LA NOUVELLE ENQUÊTE DU COMMANDANT LE GUENN Au 36 quai des Orfèvres !
Avril 2013 - Hôpital psychiatrique de Cadillac.
Après trois années d’internement, un tueur en série est autorisé à quitter sa cellule, sous haute surveillance, pour des sorties régulières dans le parc... Deux ans plus tard... Forêt de Rambouillet. Un corps est retrouvé ligoté à un arbre, sauvagement mutilé par des feux d’artifice. La violence du crime est sans précédent. L’enquête est confiée à Boris Le Guenn, commandant au 36 quai des Orfèvres. Une experte en explosifs vient l’épauler dans cette affaire.

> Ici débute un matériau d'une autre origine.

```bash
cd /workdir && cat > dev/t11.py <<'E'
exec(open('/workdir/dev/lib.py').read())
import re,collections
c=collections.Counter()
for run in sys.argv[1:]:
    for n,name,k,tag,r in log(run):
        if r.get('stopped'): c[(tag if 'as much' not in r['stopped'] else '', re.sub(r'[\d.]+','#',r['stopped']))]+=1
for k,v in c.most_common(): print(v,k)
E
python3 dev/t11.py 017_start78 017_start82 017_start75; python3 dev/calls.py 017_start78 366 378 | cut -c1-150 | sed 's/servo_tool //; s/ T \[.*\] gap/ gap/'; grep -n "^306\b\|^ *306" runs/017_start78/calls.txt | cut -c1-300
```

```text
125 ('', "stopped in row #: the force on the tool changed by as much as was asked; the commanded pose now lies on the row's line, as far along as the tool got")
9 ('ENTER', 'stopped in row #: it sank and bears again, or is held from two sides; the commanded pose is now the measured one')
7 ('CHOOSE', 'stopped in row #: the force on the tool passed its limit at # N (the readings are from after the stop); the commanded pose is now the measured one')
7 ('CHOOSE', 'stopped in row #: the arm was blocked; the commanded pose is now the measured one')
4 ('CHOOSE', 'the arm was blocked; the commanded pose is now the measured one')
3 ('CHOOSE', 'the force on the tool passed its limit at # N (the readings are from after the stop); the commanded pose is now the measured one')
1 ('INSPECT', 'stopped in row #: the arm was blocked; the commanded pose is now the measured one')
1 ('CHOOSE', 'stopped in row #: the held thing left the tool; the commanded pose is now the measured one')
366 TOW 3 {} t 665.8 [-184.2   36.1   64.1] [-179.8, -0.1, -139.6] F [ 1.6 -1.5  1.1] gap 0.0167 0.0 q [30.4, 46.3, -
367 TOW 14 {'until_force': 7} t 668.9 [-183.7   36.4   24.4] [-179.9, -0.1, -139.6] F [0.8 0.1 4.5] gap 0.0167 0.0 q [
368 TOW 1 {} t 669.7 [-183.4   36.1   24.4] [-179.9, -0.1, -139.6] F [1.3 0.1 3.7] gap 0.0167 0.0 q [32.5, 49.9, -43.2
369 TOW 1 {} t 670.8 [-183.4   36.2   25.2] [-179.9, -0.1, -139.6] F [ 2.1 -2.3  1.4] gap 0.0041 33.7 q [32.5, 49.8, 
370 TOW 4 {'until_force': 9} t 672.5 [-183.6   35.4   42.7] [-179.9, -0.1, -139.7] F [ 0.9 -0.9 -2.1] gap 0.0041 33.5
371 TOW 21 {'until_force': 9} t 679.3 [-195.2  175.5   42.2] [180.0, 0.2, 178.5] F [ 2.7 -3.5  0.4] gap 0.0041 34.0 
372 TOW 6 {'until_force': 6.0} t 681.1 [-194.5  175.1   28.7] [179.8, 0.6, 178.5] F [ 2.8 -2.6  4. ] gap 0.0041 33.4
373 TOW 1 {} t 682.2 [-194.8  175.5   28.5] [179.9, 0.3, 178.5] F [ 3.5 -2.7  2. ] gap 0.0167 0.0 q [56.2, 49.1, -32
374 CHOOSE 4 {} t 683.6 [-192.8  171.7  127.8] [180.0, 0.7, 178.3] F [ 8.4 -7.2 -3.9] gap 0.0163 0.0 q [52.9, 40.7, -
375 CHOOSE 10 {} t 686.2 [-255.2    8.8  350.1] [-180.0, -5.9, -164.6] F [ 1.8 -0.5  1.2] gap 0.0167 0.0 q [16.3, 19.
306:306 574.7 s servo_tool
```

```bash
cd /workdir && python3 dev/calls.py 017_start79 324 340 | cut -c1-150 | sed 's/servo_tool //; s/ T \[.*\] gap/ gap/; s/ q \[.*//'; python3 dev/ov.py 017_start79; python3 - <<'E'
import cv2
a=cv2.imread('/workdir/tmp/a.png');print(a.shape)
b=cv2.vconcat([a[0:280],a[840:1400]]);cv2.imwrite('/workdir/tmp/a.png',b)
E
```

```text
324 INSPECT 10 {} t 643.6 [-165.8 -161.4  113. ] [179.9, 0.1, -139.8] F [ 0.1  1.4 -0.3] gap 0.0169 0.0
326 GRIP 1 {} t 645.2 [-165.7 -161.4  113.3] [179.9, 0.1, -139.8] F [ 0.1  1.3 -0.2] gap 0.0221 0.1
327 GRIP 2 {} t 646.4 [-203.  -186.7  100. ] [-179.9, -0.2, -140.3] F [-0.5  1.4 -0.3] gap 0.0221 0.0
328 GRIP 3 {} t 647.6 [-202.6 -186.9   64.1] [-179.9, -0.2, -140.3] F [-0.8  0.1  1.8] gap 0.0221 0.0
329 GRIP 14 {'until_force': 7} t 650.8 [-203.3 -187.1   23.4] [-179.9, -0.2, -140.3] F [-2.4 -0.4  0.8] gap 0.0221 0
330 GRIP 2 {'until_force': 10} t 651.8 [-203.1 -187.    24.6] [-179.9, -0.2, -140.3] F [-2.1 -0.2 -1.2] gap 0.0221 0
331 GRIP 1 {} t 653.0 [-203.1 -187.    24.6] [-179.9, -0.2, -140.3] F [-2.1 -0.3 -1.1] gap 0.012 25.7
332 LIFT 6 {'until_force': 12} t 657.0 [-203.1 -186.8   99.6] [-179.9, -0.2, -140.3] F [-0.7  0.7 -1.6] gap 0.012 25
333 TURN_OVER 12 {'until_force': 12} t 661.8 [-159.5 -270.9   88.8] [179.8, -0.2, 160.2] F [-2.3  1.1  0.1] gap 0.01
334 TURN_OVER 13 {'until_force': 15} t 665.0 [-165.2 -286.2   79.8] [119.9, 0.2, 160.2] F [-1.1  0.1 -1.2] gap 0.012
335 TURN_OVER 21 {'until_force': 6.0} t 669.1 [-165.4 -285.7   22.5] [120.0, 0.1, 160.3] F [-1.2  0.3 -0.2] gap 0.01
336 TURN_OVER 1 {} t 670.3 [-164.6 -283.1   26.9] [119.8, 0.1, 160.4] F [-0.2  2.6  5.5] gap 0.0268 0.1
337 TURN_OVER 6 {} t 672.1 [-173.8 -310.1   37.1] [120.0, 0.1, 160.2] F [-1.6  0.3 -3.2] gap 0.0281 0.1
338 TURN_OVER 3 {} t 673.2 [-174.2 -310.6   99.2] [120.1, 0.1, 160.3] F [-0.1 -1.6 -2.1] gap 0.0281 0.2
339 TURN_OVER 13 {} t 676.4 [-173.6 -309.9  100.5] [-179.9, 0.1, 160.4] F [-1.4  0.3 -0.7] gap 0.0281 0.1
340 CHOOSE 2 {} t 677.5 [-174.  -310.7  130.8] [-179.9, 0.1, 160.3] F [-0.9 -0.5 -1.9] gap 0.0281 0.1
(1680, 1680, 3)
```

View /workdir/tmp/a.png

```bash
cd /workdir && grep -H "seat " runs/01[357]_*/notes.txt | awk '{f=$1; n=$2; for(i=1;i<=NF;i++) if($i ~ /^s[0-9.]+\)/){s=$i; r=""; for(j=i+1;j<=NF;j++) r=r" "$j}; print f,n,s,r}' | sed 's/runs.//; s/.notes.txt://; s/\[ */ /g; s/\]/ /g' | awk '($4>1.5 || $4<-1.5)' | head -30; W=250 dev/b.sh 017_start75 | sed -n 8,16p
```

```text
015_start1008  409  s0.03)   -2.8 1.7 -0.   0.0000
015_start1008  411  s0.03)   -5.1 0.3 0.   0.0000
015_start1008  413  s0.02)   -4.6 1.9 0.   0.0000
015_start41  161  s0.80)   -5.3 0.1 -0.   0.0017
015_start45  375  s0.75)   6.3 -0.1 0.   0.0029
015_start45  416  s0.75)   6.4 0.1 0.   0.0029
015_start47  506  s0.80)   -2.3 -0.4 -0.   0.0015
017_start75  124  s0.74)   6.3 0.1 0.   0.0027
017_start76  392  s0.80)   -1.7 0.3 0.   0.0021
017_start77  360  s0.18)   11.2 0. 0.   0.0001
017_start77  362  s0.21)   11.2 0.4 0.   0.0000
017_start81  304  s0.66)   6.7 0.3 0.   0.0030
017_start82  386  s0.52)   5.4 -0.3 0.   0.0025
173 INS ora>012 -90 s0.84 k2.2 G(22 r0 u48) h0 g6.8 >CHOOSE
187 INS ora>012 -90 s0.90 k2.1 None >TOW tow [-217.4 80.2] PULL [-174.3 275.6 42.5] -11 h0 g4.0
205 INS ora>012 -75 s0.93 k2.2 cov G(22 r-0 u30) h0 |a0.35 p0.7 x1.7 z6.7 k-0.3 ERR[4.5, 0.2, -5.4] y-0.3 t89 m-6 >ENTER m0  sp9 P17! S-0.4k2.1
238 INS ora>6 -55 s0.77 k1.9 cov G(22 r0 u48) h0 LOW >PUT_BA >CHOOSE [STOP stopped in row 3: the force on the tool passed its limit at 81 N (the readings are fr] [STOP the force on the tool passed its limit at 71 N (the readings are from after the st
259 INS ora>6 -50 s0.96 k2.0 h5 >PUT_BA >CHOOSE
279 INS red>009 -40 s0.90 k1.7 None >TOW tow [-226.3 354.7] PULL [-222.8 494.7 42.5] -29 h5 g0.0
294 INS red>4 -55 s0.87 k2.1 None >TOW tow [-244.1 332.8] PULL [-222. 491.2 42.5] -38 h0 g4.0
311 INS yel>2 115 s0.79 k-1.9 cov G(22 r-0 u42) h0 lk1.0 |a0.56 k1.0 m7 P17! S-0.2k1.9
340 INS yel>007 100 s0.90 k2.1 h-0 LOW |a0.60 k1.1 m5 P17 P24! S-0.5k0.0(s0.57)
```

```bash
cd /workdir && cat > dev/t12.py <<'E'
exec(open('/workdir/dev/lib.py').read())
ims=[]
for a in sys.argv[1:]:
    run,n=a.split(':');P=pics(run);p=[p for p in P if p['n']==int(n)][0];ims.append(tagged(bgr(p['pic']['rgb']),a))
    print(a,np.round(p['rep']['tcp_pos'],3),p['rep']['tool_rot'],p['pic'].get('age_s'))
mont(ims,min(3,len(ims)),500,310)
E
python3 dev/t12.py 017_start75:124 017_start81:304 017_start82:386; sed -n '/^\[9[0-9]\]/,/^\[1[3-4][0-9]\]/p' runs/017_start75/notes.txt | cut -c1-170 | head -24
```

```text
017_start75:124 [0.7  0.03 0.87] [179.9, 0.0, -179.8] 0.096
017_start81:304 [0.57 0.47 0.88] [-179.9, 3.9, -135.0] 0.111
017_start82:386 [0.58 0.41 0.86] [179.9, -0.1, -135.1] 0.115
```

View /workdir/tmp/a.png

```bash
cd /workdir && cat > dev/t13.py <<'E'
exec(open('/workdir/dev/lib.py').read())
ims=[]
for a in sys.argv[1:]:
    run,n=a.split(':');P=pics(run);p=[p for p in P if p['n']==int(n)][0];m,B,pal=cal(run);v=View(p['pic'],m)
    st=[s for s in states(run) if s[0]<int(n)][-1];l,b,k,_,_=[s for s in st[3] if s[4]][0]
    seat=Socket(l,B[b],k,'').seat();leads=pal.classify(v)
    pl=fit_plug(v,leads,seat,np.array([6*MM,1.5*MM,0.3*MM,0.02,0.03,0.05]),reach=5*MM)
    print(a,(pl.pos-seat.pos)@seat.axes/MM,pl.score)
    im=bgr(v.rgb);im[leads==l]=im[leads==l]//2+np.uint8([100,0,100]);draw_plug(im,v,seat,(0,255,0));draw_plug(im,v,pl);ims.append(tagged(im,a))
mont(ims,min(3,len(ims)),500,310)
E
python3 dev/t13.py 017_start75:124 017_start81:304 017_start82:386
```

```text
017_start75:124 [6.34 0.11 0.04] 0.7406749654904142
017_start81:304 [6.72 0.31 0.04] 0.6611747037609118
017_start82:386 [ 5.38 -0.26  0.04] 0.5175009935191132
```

Tandis que d’autres meurtres se succèdent sur le même mode opératoire, un inconnu s’introduit au domicile du commandant Le Guenn et se met à le harceler par téléphone. Il semble en savoir long sur lui... Qui peut bien lui en vouloir ? Et si le passé de chacun était un premier indice...?

Vos avis

  • Louison Lit 10 septembre 2018
    Artifices - Didier Fossey

    J’ai découvert avec beaucoup de plaisir la nouvelle enquête du Commandant Le Guenn. C’est donc mon premier livre de Didier Fossey et même si on peut lire ce nouvel opus sans avoir lu les précédents, j’avoue que je suis curieuse de découvrir les antécédents de notre tueur en série car on trouve de nombreuses références aux autres tomes. Le commandant Le Guenn est un policier attachant, en pleine séparation, femme, enfants et chien l’ont quitté le laissant seul. Il va être confronté avec sa nouvelle équipe, dans cette nouvelle enquête à un tueur en série hors norme.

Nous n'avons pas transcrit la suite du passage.